My inner cowboy wants to go ice fishing - just to be out there on the iced pond prairie. I want to make a fire on the ice and sit on my wooden kitchen chair and have a picnic with my dog.

Jack Lalanne

Would you give your dog a cigarette and a doughnut for breakfast every morning?
-Jack Lalanne

Saturday, January 22, 2011

Salvaging Toasted Walnuts

I toasted walnuts a few weeks ago and wasn't so sure I liked the results. So I put the walnuts in brownies which may have made the brownies slightly strange. Yesterday, after shoveling snow, I decided to try salvaging the remaining walnuts. I took sugar, cinnamon, salt, and a pinch of cayenne, and mixed them with a bit of corn oil. I heated the spicy mixture slightly. Then, I added the sweet and spicy topping to the walnuts and mixed them all together. Delicious!

Friday, January 21, 2011

Window of Meat

We wandered along William Street and came across this glorious sight in the window of Golden King BBQ restaurant. We’re proud carnivores and were powerless to resist the savoury siren song of the window of meat.
- The Food Pornographer

Link here.

Wednesday, January 19, 2011

Grandmother Wisdom

When I don't get a full night of sleep I feel like an observatory with my head open to the stars. I used to think my need for sleep was a weakness, like my desire for food, chocolate, coffee, or meat! Instead of listening to my body I would reinterpret or ignore the signals. In my fiftieth year I realize it is helpful not hazardous to trust your body's wisdom. Happiness comes from listening to your body, even when you wish it were telling you something else! My body carries grandmother wisdom within me.

Monday, January 17, 2011

William Matthews

. . . pain and joy eat off each other's plates. . .
-William Matthews

Sunday, January 16, 2011

Ruth Reichl

My idea of good living is not about eating high on the hog. Rather, to me good living means understanding how food connects us to the earth.
-Ruth Reichl

Julian Stannard

Soup is God's younger brother.
Soup is Corinthians.
Soup is patient, soup is kind:
it does not envy, it does not boast

-Julian Stannard

Saturday, January 15, 2011

Inhale Deeply

Yesterday I realized I had dropped my asthma inhaler somewhere. It must have landed in the snow on my jaunt through in the cemetery with Lily. I even went back to look for it, but neither Lily nor I could find it. Years ago I had a black and tan coonhound and when I accidentally dropped my keys one day we returned to the cemetery and she picked up our scent and was able to find them. Perhaps I should carry my inhaler inside a duck decoy, perfect for a Labrador retriever! I was a little worried about my lungs so I made several pots of tea, which is an excellent bronchodilator in a pinch, and that held me over until I could get a new inhaler a few hours later. I never take breathing for granted anymore. While I was waiting I made a new inhaler pouch by salvaging the back pocket of an old pair of black denim jeans. It's a perfect pocket pouch! There's just enough friction to keep it from sliding out of my coat pocket and I can wear it around my neck in the summer.

Ham and Beans

Smoked ham and peanut butter sandwich!
Don't knock it until you've tried it.

Friday, January 14, 2011

Biscuits for Tea

I love Carr's whole wheat biscuits with strong black tea but I always feel compelled to to duplicate the foods I love rather than have to buy them. I have discovered that the wheat biscuit taste can be made by making a whole wheat oil pie crust and cutting it into weird shaped cookies.

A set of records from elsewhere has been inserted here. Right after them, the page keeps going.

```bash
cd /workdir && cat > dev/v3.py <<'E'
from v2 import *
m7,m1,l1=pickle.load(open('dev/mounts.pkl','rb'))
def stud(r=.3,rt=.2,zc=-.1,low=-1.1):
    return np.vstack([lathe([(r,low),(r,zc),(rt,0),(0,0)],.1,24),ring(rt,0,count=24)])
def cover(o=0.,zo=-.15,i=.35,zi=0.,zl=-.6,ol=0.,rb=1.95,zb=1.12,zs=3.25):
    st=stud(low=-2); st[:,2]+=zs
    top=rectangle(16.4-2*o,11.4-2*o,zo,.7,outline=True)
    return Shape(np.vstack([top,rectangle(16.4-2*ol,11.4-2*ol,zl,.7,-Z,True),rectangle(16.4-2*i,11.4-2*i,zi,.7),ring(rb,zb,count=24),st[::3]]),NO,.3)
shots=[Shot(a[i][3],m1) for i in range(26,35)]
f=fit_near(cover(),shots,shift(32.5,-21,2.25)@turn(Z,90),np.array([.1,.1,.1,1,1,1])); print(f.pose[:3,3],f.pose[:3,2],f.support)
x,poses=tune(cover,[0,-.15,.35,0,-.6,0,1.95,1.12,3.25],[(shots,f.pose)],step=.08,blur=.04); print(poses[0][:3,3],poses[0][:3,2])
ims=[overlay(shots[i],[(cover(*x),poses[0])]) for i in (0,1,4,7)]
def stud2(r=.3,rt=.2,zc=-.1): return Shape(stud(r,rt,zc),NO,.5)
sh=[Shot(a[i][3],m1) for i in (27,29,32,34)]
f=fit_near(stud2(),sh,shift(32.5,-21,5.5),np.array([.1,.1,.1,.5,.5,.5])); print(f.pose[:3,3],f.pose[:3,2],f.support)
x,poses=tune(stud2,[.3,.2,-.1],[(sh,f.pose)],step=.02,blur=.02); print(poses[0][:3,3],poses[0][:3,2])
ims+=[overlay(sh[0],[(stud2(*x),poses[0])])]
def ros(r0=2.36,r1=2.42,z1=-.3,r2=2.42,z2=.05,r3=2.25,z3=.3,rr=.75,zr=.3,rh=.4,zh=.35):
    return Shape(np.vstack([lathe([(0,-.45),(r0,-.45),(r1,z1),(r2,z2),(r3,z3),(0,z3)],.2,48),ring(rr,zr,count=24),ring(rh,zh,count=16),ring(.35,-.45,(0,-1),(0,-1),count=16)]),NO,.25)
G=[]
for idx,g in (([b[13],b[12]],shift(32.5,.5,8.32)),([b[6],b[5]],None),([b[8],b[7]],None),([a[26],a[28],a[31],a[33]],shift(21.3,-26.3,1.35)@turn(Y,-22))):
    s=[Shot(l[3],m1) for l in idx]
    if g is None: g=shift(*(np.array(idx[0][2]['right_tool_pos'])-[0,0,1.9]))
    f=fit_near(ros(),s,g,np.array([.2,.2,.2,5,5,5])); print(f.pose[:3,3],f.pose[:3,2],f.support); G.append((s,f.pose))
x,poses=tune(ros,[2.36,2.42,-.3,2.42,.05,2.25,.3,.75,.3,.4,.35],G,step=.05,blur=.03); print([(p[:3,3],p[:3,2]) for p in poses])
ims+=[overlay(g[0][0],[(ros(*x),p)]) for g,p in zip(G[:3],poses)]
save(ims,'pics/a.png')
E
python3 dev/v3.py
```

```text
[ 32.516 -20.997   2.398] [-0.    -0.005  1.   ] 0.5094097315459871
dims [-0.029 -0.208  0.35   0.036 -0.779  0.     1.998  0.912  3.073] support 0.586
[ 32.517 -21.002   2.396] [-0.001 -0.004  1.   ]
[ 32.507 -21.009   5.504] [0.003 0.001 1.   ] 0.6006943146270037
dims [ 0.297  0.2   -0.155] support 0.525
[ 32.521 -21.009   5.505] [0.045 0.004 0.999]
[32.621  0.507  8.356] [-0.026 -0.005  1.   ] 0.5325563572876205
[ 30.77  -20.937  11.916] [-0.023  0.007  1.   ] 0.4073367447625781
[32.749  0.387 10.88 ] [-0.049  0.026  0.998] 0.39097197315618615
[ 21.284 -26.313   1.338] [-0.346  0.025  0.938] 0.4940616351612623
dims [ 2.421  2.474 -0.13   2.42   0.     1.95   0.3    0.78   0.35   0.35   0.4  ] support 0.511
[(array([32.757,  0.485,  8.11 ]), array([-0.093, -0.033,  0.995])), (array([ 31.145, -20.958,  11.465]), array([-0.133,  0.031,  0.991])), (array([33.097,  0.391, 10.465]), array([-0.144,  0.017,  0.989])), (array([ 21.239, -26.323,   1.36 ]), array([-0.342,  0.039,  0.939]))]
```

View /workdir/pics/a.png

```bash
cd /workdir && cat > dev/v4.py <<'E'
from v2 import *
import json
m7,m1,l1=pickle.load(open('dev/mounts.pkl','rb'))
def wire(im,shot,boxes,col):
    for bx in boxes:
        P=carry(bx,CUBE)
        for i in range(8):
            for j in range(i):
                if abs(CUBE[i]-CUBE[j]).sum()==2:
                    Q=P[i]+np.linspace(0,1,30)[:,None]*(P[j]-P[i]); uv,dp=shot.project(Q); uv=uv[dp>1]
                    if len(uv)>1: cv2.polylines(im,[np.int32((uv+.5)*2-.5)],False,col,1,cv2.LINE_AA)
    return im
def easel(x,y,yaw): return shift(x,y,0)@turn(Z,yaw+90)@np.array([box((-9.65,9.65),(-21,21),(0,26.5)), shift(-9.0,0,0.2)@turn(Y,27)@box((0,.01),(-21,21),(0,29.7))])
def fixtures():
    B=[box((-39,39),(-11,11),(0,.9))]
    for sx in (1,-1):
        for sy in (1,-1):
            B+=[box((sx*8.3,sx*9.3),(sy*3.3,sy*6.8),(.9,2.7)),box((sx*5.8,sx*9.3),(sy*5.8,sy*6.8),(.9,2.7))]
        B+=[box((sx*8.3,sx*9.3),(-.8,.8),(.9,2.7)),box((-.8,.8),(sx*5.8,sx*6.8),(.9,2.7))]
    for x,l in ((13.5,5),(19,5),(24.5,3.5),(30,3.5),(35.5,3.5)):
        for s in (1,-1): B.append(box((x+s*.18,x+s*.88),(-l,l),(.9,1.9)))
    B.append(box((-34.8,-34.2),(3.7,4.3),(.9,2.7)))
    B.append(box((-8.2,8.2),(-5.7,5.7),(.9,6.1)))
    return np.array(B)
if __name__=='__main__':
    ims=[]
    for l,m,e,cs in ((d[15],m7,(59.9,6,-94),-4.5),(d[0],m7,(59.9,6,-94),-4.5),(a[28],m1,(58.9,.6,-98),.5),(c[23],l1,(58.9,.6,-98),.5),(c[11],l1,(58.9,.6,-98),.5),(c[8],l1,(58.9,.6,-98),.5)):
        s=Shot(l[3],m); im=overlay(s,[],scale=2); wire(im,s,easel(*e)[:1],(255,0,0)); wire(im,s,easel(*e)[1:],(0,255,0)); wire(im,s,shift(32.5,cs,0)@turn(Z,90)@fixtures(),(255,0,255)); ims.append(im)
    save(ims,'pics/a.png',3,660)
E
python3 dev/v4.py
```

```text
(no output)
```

I use a medium grind whole wheat flour, corn oil, skim milk, kosher salt, and sugar to taste. I press the crumbly mixture into a clay pie pan and then bake it at 350 for 25 minutes. You can bake the crust in a Pyrex glass or in a cast iron frying pan or on a baking stone. Try it, they're delicious!

Thursday, January 13, 2011

Tea

Tea to the English is really a picnic indoors.
-Alice Walker

You can't get a cup of tea big enough or a book long enough to suit me.
-C. S. Lewis

I got nasty habits; I take tea at three.
-Mick Jagger

Cowboy Song

I wanna be a cowboy
tall and lean, drive

a rusty white truck and eat
kidney beans from

an open tin can squeezed
between my thighs with

the music on the radio,
sad and high. I

will drive down the road with
my tablespoon and

my dog in the seat and
the big round moon.

Frying Pan

I woke up dreaming about my twelve-inch cast-iron frying pan.
I was drying it with a blue dish towel so it wouldn't rust.
After ten years it is finally black, shiny, and seasoned, a culinary
Football field for onions and garlic, tackled until exhausted and scooped
On my toasted bread. A fast pizza for an impatient home cook who eats her lunch
Standing in the kitchen.

How can I be a painter, I have no attention span past twenty minutes?
My energy is focused, then zing.
This has always been true.
The dyslexic editor, the stuttering actor, the newscaster with a speech impediment;
We are attracted to our most difficult challenges.
It takes years to be seasoned enough
For things to cook fast.

We Slept Inside the Chicken

I sold a painting, and the check finally cleared last night! We ran out and bought a spiral-cut ham, 2 big cans of coffee, orange juice, sauerkraut, a head of cauliflower, two heads of broccoli, a bag of fresh spinach, a bunch of sweet potatoes, a fat roasting chicken, dried split peas, and dried red kidney beans. We cooked the chicken for later in the week while eating spinach salad and ham. The strong scent of the roast chicken rose all the way up to the bedroom. In bed we felt as if we were sleeping inside the chicken.

Snow Ice Cream

Last night we poured a cup of leftover eggnog over a quart of freshly fallen snow. It became instant and delicious eggnog ice cream!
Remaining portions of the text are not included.